More, and higher-value coupons, aren’t going to help much if they’re for products that simply don’t interest you.

But tied for the top spot on the list of barriers to coupon use, also cited by 63% of shoppers, was “my coupons often expire before I have the chance to use them.” And expiration dates are the one thing about coupons that have not improved so far this year. The average redemption period has shrunk to 2.1 months, down 7.7% from this time last year.

So higher-value coupons alone don’t tell the whole story. They’re not worth anything, if they expire before you even get to the store to use them.

It’s too soon to sound the alarm, and throw both your annual grocery budget and manufacturers’ marketing budgets into disarray. But the decline in coupon use so far this year is something worth watching, to see whether it’s a blip – or the beginning of a trend. If manufacturers keep churning them out, and we keep tossing them out, coupon issuers may be forced to change their tactics.

Who knows?
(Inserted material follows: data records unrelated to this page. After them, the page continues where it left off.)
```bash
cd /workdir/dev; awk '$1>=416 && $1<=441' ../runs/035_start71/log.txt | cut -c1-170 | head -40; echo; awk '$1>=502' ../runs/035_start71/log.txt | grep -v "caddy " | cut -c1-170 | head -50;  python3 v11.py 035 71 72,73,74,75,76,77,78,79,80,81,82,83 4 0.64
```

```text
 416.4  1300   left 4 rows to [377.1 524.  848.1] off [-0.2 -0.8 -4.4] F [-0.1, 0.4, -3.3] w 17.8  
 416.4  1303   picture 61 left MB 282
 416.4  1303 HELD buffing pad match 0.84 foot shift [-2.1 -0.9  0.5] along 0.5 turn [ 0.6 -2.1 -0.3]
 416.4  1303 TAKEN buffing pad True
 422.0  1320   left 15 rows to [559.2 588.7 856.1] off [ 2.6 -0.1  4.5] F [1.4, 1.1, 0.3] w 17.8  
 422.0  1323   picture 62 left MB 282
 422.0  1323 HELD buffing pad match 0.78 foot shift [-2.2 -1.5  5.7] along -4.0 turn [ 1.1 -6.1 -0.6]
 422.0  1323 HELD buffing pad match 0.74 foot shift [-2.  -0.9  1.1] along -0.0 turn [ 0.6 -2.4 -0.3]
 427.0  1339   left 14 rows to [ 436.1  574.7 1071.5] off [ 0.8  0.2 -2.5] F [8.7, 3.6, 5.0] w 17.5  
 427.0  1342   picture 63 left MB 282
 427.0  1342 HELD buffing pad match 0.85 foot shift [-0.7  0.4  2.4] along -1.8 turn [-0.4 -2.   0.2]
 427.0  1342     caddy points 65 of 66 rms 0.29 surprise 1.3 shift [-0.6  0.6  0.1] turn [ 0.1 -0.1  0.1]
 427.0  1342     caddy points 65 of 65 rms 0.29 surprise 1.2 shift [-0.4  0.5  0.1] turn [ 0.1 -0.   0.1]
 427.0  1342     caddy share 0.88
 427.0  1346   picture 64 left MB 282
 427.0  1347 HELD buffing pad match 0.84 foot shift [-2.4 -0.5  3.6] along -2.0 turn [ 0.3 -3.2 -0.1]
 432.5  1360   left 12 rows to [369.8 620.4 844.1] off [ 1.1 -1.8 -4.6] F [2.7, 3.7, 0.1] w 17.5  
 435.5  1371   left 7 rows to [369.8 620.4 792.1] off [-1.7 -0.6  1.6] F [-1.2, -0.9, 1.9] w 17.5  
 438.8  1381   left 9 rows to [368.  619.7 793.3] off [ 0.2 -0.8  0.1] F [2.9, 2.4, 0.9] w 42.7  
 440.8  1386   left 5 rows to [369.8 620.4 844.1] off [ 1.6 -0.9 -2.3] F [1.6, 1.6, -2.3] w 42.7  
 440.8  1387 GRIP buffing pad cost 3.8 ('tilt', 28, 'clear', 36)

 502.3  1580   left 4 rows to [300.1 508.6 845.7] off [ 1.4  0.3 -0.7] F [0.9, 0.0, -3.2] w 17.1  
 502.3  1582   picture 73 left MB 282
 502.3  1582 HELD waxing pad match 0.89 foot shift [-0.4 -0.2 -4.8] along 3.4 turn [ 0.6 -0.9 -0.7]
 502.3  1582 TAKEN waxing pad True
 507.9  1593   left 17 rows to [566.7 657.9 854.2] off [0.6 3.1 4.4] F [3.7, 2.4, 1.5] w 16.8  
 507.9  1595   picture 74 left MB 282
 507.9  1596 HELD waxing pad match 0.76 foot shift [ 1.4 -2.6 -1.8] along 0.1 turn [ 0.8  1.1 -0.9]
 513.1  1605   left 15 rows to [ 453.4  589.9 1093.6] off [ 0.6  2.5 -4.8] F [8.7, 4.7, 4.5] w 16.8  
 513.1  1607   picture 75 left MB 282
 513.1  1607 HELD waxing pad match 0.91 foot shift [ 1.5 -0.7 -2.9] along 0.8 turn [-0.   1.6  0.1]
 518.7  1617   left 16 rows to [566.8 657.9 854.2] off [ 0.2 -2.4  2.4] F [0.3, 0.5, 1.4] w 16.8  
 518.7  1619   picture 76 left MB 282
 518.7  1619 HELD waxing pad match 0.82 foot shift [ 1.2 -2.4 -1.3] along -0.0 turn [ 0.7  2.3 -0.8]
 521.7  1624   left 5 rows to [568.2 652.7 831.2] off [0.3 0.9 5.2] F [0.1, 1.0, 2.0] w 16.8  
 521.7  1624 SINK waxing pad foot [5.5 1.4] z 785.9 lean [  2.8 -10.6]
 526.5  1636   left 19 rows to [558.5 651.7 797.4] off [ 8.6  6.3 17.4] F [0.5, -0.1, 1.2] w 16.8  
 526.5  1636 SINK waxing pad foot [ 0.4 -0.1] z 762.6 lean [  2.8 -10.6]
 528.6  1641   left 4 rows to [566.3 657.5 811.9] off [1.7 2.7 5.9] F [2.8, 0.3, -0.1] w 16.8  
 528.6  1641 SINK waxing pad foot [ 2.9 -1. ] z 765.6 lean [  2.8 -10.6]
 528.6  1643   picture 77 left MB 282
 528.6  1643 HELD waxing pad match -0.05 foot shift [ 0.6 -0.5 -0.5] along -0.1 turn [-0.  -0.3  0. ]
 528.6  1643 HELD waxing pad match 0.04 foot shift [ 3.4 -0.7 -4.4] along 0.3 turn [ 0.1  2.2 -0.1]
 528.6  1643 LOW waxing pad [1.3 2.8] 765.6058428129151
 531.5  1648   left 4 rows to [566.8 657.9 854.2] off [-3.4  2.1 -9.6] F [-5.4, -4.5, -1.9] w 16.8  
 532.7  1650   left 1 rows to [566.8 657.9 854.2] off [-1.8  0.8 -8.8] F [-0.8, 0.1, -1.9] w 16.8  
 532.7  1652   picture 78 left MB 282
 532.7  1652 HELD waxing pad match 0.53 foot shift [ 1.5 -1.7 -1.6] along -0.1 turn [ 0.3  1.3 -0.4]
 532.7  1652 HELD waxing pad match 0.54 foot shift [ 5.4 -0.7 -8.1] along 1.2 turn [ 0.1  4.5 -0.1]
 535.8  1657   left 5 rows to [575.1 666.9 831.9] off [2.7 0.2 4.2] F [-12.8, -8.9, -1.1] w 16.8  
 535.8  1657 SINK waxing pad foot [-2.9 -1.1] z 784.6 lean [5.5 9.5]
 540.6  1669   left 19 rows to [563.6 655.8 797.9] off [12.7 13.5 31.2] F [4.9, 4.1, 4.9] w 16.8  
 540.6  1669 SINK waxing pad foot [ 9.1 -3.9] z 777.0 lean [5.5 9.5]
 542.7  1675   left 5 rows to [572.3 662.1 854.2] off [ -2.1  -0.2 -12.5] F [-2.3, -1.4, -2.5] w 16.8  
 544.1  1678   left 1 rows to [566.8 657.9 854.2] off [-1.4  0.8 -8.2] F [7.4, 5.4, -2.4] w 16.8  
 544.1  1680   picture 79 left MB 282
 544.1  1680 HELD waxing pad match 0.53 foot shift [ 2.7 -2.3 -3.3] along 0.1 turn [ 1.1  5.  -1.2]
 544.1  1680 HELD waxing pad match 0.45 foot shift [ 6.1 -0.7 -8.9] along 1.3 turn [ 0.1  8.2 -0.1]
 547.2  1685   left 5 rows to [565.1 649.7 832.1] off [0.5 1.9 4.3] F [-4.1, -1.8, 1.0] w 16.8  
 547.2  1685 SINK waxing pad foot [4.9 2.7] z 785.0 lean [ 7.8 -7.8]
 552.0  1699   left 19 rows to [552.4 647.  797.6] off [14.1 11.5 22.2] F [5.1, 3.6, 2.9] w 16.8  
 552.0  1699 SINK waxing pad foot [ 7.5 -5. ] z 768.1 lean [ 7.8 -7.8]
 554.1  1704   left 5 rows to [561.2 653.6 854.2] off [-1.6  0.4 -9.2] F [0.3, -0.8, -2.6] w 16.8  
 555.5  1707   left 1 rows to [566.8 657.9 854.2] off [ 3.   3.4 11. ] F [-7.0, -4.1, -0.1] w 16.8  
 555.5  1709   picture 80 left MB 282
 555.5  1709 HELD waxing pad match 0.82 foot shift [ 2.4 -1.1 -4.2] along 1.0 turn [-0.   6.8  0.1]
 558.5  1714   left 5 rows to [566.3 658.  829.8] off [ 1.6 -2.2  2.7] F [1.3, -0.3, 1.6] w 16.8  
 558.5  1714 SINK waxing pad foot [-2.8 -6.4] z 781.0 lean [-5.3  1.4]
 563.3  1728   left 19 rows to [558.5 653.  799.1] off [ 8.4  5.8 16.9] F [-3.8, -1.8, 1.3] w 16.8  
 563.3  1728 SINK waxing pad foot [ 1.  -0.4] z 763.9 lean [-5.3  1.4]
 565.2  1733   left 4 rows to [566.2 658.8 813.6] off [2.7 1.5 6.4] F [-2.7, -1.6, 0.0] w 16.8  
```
Maybe they’ll even offer you coupons for things you actually want to buy.

Photo by samantha celera

3 Comments

  1. Interesting.
    According to Google trends though the term promo code or coupons are inclining.

  2. I think the savvier chains (like Target) are stepping in and offering more coupons, including coupons for food, fresh produce, and their own private label brands. I am seeing many more rebate offers for fresh produce in the various rebate apps right now as well, although I’m suspicious that’s just in honor of Earth Day.

  3. Fewer then ever food coupons and the food coupons available tend to be highly processed food; stores having become so difficult to use a coupon that it gets tiring and a lifetime supply of personal goods – those are my reasons for being pretty much burned out on couponing.

    Non existent $ off coupons make Publix too expensive to shop, leaving my other choices as WinnDixie, Walmart or Whole Foods. So Whole Foods it’s been, buying their house brands is as cheap as going to Publix. I seriously hope Publix “we’re coupon friendly” stores takes a hit in the pocketbook. They have considered themselves untouchable for too long and it’s time for a reality check.